Australian neo-liberal agricultural policy would never allow for anything that would be seen as inherently protectionist. In fact, the Western Australian Milk Co-Op’s quota system, which went some towards putting some similar stipulations in place to encourage higher quality production and regulate the industry was recently abolished. Why? Apparently it was anti-competitive.
But perhaps this is exactly what we need for an industry that’s struggling, and one which is not only crucial to our survival as a species, but also has a very special place in culture, even if we don’t acknowledge it yet.
The AOC system results in a price for Comte that is based more on the length of ageing or quality, not so much on the quantity. It’s quality that determines the retail mark-up. This system protects the interests of both the consumer and the producer - surely the better option?
However, the AOC system is of itself not without problems; there’s a certain rigidity to the rules and change comes at a relatively slow pace. There is now also the threat posed by international companies producing cheese in the same area but who don’t seek the appellation status, yet essentially mimick the production process for Comte then sell it more cheaply on the market. Many consumers might buy this thinking that they’re getting a better value Comte-style cheese, rather than realising that what they are actually doing is undermining a system that protects quality cheese production and the rights of farmers to be paid fairly for their work – not only in producing cheese but also in taking care of their animals and their lands.

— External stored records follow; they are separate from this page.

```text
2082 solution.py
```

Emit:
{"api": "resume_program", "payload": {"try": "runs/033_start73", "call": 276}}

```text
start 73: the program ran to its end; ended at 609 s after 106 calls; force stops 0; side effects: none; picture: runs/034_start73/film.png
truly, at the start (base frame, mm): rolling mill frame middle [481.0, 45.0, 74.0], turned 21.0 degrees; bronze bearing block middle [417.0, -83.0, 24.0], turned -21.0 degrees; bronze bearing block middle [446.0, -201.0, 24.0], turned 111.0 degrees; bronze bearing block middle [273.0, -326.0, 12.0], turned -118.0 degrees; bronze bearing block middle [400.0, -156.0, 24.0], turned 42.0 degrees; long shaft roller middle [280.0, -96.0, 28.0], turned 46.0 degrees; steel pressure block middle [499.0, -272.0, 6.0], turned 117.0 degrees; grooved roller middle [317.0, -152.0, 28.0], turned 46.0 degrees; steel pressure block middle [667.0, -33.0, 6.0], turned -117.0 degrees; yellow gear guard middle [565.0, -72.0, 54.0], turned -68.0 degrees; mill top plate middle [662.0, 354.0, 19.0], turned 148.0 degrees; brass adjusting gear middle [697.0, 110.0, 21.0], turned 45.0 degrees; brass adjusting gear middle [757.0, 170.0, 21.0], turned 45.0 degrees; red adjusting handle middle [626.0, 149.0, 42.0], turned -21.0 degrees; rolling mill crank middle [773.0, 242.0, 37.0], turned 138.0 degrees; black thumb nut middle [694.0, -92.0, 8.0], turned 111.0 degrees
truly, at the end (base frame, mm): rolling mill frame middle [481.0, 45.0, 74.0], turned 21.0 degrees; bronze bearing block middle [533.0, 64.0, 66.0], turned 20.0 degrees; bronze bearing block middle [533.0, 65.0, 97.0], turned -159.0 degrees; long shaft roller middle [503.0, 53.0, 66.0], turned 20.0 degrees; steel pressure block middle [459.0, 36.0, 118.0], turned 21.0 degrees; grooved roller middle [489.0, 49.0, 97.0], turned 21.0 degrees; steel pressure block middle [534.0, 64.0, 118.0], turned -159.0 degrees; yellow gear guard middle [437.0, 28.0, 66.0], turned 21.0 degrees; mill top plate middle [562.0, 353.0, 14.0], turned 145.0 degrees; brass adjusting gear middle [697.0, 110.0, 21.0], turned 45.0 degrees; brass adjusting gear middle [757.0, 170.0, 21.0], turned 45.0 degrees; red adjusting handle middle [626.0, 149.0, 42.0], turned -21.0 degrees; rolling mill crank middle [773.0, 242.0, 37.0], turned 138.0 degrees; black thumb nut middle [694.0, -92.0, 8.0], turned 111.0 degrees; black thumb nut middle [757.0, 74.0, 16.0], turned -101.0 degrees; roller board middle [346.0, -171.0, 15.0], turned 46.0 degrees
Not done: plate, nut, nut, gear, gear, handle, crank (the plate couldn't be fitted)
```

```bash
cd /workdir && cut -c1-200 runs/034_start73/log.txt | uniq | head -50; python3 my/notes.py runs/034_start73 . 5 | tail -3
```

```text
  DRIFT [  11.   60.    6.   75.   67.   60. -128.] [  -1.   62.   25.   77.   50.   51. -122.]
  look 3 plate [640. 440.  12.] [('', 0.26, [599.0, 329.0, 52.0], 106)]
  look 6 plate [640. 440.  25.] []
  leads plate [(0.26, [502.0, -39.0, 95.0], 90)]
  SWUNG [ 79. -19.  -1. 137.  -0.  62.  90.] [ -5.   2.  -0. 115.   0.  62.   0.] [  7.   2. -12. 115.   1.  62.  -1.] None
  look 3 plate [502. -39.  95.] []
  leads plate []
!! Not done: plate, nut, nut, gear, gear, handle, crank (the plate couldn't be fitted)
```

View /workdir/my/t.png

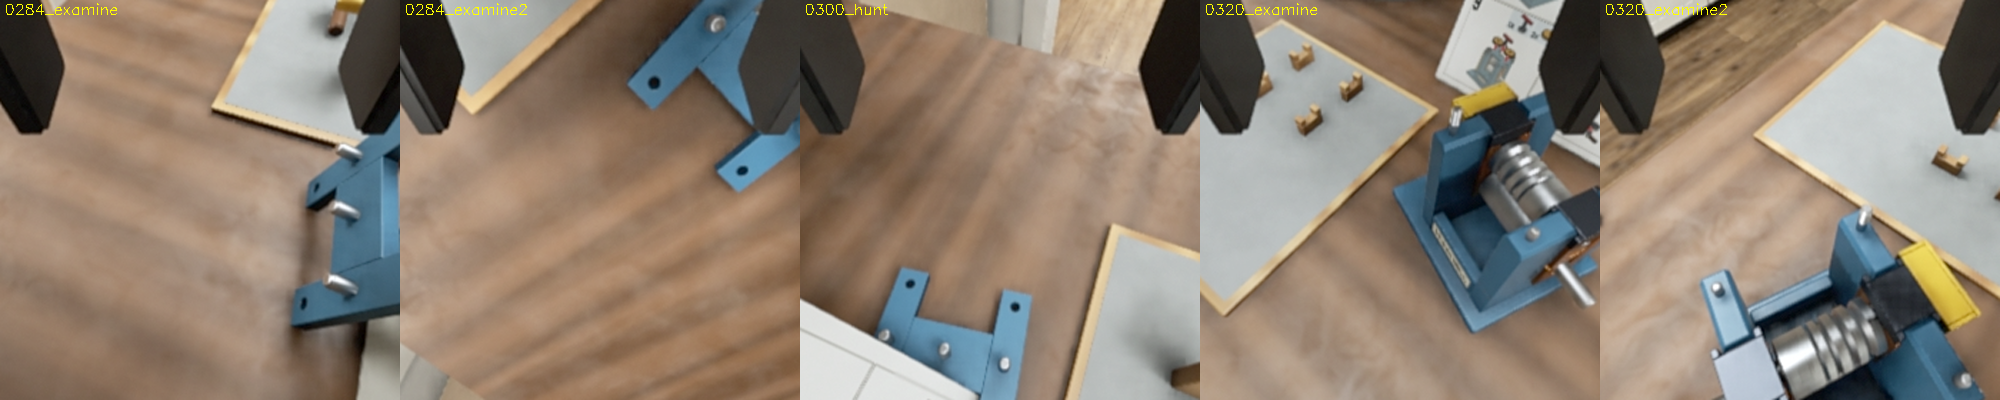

The current situation in Western Australia? The industry is less competitive than before, with an increase in milk supply from the eastern states, where price wars between the supermarket duopoly have forced prices down over the last few years. As a result, more and more dairy farmers are going out of business, and the ones left are forced to increase their scale of production in order to make ends meet. The problem with this is that, at this size, they need a steady long-term buyer to ensure they shift their volume of production. Guess who that might be? Yep, that’s right, one of the big two. So they sign on the dotted line because there’s no other option, they take the price that’s offered to them, often lower than the cost of production. Long-term, this is not sustainable; natural resources are being steadily depleted and farmers sent broke. The value we place on food is lower now than it ever has been in the past. And farming is not a particularly appealing proposition for the next generation, many of whom are taking off to the bright lights of the city, where the prospects of riches are much greater. Under the current model, it won’t be long before farmers can’t even eke out a living and are forced to throw their hat in entirely.
The situation that we’ve seen arise in the Australian dairy industry over the last five years is testament to the fact that large companies can’t be trusted to set fair prices. Yet we allow them to wield an enormous amount of power, largely unchecked, as our free market policies dictate.
An AOC-type system might not be the answer but there certainly aspects of the system that we might take example from.
Comte is, after all, King of Cheese.
Three of my favourite things to do with Comte
1. Comte and fresh truffle toasted sandwich. I call this a George Clooney.
2. Shaved over a butter lettuce salad, with a honey-mustard dressing.
3. A great big hunk of it served alongside a dry sherry or Jura white. My perfect winter night.